Очерки по русской семантике - страница 166
Утратив заключенные в них образы, ушли из языка и некоторые другие антропонимические маски. Давно не стало праздно любопытствующего Глазопялова. Навсегда исчез, лишившись даже призрачного существования в пословице, покровитель беглых каторжников генерал Кукушкин. Непонятен современному читателю и требует специальных пояснений упомянутый Гоголем в «Мертвых душах» князь Хованский – однофамилец древнего княжеского рода (вспомним «Хованщину» Мусоргского), чье имя произведено от глагола ховать «скрывать, прятать». Тот князь Хованский, за подписью которого, «как выражаются у нас на Руси», вручались «известные рекомендательные письма», т. е. взятки (Гоголь. Мертвые души. гл. 11). Ср. там же: «В это время обратились на путь истины многие из прежних чиновников и были вновь приняты на службу. Но Чичиков уж никаким образом не мог втереться, как ни старался и ни стоял за него подстрекнутый письмами князя Хованского первый генеральский секретарь…» Ср. также у Даля: «Был у нас председатель такой, что брал; нынешний, может быть, не берет, а все-таки правда наша держится только на убедительных доводах за подписью князя Хованского.…» (Бедовик, 3, 1839). Для нашего языкового сознания этого князя Хованского уже не существует. Он забыт так же, как и его современники Завалишин, Полежаев и Сопиков. Всех этих антропонимических масок уже нет. Однако живы приемы и традиции их образования и использования. Эти традиции сохраняются и сегодня, в современной непринужденной разговорной речи, и из этого вечно живого источника их отражения могут проникать и проникают в язык художественной литературы наших дней.

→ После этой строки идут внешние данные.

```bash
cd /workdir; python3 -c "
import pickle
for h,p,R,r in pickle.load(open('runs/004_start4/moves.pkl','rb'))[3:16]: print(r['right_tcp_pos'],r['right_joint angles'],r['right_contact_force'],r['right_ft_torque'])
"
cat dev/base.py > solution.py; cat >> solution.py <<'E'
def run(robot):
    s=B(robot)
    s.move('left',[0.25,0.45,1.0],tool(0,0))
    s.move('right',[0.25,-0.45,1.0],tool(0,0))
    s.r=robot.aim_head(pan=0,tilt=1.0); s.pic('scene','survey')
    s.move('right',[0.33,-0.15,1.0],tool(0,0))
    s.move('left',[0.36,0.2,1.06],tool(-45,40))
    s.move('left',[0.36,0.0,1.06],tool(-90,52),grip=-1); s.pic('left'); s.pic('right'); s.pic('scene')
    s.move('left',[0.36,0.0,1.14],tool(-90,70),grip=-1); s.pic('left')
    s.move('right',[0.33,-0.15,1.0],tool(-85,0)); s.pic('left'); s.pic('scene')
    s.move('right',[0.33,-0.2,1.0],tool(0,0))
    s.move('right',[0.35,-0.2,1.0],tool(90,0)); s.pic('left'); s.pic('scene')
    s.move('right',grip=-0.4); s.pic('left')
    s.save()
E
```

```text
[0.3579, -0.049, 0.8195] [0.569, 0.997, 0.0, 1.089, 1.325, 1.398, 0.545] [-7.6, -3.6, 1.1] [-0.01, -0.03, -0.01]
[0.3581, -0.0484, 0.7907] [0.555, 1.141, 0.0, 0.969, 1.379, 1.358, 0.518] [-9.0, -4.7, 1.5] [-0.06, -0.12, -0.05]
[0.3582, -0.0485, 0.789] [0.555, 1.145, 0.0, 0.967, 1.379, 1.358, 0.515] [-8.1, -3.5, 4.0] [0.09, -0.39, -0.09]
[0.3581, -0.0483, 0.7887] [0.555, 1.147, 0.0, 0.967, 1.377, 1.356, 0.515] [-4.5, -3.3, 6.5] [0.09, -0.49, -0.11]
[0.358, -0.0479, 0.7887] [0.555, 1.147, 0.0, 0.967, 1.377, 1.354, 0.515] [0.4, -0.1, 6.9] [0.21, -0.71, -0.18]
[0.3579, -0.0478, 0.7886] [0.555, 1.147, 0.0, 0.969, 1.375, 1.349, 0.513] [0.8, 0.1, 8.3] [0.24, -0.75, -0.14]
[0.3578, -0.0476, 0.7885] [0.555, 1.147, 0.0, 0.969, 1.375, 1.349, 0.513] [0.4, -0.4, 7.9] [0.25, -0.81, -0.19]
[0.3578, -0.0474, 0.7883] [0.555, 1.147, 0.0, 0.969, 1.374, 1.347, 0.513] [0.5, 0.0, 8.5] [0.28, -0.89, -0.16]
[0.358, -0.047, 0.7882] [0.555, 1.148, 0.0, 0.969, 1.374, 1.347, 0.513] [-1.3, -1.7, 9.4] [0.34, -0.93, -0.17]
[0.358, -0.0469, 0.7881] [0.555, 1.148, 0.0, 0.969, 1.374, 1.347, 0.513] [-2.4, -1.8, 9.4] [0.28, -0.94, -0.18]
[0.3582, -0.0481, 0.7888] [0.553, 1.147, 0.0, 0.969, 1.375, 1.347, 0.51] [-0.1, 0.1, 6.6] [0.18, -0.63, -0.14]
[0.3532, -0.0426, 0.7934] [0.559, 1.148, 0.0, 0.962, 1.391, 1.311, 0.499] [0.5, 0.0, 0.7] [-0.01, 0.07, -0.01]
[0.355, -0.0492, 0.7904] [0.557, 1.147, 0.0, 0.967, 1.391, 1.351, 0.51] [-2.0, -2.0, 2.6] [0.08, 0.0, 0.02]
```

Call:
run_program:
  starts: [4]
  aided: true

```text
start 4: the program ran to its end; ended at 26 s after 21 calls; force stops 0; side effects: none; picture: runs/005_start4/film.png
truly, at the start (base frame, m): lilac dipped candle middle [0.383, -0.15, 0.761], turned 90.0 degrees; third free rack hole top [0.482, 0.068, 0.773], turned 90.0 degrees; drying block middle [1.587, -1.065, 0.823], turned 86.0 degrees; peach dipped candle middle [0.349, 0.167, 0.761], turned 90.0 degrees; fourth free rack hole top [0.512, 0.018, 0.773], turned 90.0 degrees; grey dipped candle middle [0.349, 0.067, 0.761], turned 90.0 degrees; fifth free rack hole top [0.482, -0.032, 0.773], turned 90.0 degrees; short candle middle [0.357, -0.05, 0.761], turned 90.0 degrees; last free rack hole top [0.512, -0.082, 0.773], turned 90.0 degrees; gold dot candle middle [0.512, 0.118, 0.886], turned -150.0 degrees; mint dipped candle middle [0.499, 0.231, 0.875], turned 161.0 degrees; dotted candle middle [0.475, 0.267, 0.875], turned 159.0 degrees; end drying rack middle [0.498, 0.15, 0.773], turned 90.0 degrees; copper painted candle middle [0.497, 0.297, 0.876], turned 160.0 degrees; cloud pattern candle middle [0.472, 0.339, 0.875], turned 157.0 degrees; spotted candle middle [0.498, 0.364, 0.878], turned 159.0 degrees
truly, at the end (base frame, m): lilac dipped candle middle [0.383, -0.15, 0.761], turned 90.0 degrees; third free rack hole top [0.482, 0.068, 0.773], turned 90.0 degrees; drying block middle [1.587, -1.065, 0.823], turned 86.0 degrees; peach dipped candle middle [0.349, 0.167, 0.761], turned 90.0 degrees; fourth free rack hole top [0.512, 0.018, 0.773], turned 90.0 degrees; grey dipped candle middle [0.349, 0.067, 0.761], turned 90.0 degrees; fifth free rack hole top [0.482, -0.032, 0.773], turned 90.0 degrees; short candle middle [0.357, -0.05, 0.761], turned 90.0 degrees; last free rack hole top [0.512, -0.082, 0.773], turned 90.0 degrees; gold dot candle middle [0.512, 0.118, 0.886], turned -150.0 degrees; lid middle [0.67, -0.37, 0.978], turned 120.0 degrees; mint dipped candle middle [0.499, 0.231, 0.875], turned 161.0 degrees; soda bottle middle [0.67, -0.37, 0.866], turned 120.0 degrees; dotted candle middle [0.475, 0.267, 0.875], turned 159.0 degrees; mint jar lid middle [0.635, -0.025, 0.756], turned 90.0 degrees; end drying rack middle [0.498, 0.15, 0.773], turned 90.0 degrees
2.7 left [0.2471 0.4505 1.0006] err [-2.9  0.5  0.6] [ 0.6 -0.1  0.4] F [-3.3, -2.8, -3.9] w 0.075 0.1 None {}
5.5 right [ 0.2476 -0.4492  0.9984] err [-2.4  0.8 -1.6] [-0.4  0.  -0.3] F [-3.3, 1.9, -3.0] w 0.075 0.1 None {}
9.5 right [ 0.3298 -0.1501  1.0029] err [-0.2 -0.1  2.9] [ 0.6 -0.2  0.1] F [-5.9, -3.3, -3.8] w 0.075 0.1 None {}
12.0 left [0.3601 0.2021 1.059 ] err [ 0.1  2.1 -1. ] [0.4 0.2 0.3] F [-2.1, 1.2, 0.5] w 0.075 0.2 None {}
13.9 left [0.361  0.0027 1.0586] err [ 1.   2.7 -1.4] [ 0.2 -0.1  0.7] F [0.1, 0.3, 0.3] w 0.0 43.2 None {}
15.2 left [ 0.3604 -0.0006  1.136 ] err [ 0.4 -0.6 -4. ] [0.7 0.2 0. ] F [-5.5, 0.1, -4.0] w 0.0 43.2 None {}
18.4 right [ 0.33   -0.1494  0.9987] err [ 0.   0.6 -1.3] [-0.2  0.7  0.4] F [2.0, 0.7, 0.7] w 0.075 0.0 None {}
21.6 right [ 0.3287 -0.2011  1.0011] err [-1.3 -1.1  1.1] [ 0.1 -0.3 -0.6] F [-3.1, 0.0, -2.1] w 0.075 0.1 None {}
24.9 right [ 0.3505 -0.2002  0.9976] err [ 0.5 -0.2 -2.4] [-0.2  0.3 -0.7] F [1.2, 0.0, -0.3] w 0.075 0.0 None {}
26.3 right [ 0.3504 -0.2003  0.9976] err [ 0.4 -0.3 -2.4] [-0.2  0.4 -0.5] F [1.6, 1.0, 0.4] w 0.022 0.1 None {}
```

Тимофеевич или Никифорович?
Вот загадка моя: хитрый Эдип, разреши!
А. С. Пушкин
3 декабря 1833 года Пушкин записал в своем дневнике: «Вчера Гоголь читал мне сказку: “Как Иван Иванович поссорился с Иваном Тимофеевичем”, – очень оригинально и очень смешно» (Собр. соч.: В 10 т. М., 1978. Т. 8. С. 25; далее – только том и страница).
Прочитав эти строки, мы сразу же вспомним хорошо знакомую со школьных лет гоголевскую «Повесть о том, как поссорился Иван Иванович с Иваном Никифоровичем», посмеемся еще раз над ее грустно-смешными героями, отметим пушкинскую оценку («очень оригинально и очень смешно») и, конечно же, задумаемся. Два вопроса обязательно встанут перед нами: почему Пушкин называет гоголевскую повесть «сказкой» и почему Иван Никифорович оказывается у него Иваном… Тимофеевичем?
Достаточно заглянуть в «Словарь языка Пушкина», прочесть в нем соответствующую статью, чтобы убедиться, что Пушкин – в согласии с нормами литературного языка своего времени – употребляет слово сказка не только в том привычном значении, в каком используем его мы (народные песни и сказки, сказки Пушкина), но также и в более широком плане – применительно к любому небольшому по объему литературному произведению в стихах или в прозе. В условиях непринужденного общения и вообще в тех случаях, когда точное жанровое обозначение не было необходимым, сказка для Пушкина – это и поэма, и рассказ, и повесть. И если он мог – в переписке с друзьями и даже в печатных текстах – называть сказками собственные не-сказки (например, поэму «Граф Нулин» или «Повести покойного Ивана Петровича Белкина»), то тем более понятно использование этого слова в дневниковой записи (в записи для себя) о произведении, которое было воспринято лишь на слух, при устном чтении, когда название могло быть прочитано не полностью, без первых слов (так, как его и записал Пушкин).